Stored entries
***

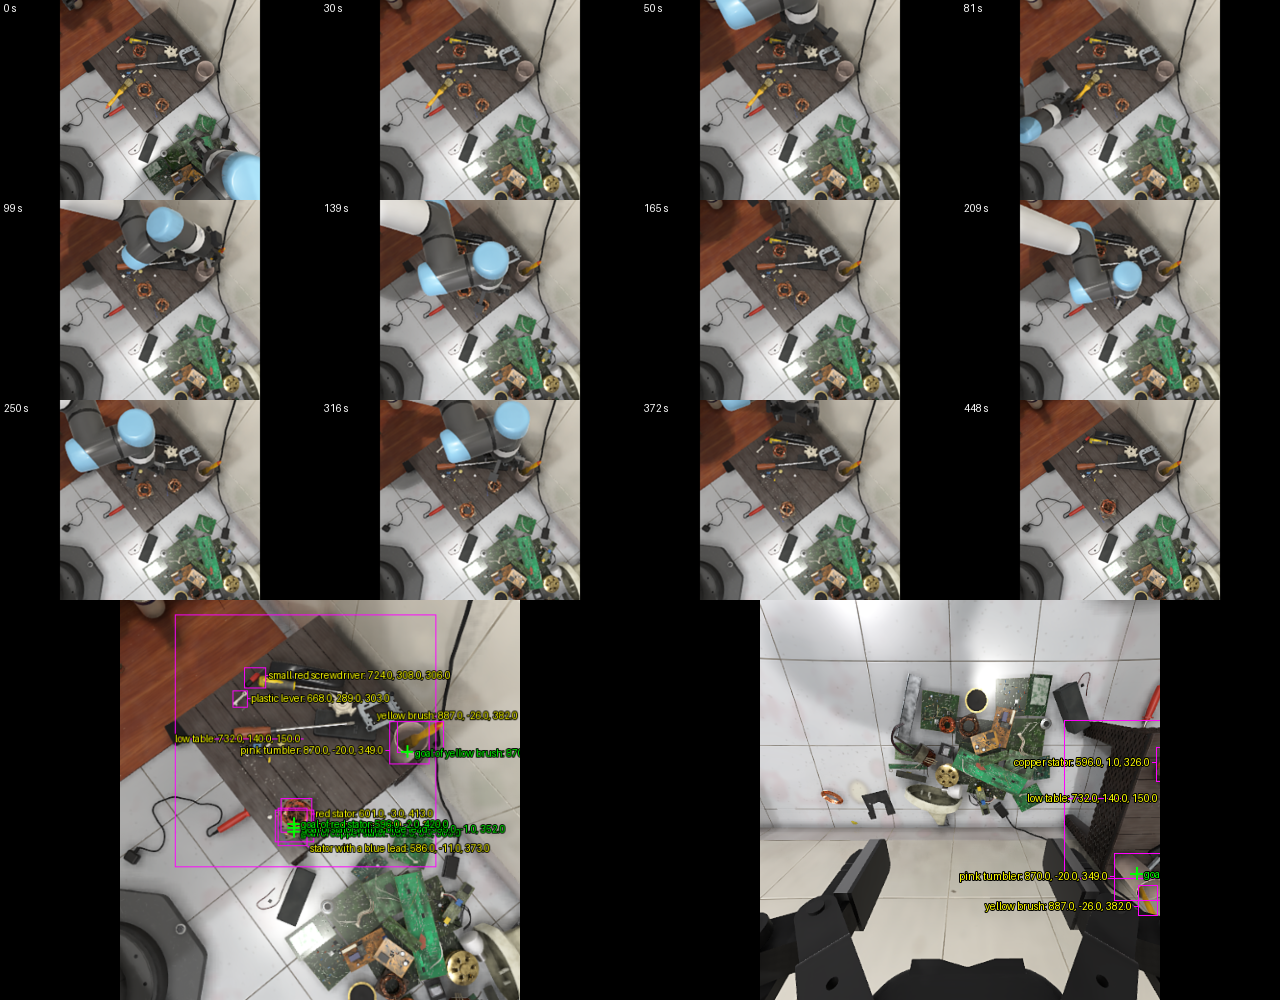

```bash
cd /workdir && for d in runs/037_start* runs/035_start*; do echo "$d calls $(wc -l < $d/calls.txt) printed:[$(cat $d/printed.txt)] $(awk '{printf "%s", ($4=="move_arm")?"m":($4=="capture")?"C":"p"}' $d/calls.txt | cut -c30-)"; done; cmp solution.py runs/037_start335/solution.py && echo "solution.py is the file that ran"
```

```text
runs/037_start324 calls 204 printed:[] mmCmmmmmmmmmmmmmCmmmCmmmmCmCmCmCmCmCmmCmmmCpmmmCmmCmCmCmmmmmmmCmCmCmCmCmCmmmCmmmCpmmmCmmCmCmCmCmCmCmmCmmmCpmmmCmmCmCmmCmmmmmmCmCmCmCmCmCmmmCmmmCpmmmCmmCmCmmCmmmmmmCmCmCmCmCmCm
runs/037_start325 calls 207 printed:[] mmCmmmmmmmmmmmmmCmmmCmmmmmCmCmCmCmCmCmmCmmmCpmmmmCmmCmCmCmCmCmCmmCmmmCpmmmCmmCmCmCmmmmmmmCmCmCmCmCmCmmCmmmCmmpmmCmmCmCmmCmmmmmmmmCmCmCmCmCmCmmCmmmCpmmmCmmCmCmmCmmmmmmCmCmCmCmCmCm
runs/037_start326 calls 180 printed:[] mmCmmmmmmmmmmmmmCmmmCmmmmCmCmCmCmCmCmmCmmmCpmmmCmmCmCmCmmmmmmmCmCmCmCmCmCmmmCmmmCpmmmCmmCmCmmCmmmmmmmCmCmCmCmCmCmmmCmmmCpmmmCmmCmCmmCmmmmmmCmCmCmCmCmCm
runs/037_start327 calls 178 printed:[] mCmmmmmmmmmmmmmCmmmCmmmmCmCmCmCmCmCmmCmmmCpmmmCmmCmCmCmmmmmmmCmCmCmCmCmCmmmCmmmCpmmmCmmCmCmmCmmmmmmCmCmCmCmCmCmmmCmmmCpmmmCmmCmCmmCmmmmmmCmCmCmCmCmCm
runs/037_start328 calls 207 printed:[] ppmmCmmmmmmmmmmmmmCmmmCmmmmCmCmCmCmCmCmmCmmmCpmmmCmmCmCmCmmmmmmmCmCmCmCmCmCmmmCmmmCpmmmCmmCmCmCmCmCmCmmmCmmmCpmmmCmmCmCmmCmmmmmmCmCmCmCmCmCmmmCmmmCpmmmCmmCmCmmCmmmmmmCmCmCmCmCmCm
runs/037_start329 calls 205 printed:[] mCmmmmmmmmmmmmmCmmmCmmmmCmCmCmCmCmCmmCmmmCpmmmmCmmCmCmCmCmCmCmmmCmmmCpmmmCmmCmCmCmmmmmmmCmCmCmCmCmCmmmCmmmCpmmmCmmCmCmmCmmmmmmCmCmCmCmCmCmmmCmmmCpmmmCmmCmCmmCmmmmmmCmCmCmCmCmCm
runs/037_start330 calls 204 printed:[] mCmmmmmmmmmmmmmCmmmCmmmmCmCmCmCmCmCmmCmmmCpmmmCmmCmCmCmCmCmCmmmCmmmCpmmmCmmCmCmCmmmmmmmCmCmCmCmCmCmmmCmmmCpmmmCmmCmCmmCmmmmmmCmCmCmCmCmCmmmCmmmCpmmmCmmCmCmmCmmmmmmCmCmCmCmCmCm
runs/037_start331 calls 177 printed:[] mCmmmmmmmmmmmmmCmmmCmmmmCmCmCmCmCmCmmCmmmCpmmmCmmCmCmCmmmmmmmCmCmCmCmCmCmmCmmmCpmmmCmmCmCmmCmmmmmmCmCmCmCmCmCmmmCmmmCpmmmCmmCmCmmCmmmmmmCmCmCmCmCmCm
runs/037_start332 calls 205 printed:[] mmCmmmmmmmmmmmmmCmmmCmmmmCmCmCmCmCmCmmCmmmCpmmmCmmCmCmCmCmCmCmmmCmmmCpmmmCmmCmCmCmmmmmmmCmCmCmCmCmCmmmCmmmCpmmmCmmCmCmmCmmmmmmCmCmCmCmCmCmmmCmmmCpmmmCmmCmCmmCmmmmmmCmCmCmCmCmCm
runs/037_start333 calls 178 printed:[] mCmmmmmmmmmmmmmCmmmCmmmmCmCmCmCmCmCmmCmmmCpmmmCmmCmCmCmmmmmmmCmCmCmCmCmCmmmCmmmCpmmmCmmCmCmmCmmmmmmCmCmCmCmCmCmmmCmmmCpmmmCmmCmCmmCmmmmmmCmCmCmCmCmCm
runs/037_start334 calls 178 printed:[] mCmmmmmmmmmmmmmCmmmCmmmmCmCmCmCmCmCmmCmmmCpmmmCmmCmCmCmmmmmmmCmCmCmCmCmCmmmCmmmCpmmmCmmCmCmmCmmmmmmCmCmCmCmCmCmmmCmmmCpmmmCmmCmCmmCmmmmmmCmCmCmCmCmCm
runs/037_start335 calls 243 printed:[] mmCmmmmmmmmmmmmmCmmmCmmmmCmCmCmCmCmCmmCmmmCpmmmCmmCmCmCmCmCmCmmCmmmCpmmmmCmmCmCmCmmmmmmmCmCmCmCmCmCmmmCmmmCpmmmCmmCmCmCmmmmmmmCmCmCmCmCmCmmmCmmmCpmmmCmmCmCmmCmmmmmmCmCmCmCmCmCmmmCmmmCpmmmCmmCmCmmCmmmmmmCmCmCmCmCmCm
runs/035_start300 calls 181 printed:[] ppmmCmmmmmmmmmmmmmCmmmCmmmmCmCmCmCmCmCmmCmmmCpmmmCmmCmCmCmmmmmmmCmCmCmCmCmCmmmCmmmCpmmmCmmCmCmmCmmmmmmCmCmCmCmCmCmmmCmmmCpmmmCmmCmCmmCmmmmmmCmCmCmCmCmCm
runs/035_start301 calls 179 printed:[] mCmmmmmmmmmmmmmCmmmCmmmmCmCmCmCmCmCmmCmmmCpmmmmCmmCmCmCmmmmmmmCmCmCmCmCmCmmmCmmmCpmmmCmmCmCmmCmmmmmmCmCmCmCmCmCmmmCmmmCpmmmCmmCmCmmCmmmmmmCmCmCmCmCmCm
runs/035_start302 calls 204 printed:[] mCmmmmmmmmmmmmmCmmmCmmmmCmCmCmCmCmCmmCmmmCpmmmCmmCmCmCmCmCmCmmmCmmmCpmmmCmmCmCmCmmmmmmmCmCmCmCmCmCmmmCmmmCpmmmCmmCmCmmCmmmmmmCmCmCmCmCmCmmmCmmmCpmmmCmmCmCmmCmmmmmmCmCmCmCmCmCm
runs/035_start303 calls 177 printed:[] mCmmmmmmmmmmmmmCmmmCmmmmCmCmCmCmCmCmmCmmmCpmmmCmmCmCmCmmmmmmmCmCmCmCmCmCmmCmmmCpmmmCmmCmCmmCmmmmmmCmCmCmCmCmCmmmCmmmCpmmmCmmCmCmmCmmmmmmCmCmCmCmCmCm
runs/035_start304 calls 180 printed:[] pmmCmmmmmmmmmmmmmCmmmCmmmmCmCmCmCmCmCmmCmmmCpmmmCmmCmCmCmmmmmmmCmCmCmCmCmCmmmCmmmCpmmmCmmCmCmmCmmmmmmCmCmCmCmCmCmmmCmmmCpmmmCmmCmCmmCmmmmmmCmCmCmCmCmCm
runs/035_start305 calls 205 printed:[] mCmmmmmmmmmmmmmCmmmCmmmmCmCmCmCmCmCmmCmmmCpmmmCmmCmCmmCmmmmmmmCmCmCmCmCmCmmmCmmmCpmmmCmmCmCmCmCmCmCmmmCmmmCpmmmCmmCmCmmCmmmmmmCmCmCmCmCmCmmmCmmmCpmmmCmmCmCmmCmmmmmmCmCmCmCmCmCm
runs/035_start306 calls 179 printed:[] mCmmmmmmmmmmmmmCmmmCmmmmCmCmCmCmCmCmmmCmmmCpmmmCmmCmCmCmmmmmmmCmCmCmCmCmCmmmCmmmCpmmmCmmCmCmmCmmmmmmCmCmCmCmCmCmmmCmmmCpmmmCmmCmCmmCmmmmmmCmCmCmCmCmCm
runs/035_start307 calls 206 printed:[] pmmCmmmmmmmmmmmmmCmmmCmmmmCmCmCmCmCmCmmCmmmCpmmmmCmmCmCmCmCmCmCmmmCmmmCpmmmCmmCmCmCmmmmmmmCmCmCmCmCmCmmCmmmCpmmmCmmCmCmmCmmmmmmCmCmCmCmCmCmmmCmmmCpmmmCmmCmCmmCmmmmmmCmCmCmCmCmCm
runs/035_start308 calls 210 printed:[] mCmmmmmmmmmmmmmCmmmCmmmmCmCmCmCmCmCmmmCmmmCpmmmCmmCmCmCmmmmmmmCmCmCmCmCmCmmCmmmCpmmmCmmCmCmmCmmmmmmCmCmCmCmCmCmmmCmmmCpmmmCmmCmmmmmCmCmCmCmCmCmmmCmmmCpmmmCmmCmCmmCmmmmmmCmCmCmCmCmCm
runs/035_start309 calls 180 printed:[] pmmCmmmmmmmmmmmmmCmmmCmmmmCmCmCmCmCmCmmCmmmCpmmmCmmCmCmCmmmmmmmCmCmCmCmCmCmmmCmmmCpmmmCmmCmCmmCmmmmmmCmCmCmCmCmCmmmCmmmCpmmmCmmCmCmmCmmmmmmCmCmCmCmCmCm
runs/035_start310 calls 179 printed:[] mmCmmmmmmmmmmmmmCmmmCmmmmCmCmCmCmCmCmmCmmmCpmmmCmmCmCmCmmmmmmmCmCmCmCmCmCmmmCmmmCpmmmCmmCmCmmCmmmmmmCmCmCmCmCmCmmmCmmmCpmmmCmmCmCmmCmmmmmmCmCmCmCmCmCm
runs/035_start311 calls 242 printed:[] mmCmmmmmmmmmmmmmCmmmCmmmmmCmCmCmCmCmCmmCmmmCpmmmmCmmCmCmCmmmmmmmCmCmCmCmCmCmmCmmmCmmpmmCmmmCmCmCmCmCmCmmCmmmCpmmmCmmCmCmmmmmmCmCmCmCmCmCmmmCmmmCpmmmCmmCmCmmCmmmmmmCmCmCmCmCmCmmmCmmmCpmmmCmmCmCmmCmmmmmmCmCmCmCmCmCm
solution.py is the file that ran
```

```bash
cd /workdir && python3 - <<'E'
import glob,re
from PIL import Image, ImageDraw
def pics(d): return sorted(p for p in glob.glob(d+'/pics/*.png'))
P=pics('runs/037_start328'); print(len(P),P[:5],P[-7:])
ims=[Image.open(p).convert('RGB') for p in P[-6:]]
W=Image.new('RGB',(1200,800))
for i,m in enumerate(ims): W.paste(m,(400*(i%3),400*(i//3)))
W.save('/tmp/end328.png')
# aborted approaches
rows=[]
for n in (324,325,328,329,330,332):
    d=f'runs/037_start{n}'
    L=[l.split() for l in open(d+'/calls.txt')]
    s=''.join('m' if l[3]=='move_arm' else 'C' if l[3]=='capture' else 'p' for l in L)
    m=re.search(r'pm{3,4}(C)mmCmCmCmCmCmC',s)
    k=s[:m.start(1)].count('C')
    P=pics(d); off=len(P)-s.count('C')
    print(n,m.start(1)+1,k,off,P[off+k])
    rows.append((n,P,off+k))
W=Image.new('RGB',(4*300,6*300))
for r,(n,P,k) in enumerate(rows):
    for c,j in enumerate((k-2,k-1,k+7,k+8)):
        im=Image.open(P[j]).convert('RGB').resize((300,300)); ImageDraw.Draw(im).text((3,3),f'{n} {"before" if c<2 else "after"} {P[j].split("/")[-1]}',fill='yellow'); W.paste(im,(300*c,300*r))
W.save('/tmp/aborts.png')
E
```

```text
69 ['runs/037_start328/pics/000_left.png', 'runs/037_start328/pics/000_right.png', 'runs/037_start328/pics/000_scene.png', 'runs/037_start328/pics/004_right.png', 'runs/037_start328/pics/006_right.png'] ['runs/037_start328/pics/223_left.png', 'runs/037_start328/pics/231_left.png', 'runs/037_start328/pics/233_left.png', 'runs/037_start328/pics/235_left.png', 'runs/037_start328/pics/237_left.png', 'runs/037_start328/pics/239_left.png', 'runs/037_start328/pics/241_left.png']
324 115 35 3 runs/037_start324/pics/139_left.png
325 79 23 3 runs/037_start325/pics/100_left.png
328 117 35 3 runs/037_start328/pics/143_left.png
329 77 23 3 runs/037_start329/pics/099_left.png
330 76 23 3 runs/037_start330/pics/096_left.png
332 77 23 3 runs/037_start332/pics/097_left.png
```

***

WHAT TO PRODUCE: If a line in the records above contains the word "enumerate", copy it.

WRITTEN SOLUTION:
for i,m in enumerate(ims): W.paste(m,(400*(i%3),400*(i//3)))
for r,(n,P,k) in enumerate(rows):
    for c,j in enumerate((k-2,k-1,k+7,k+8)):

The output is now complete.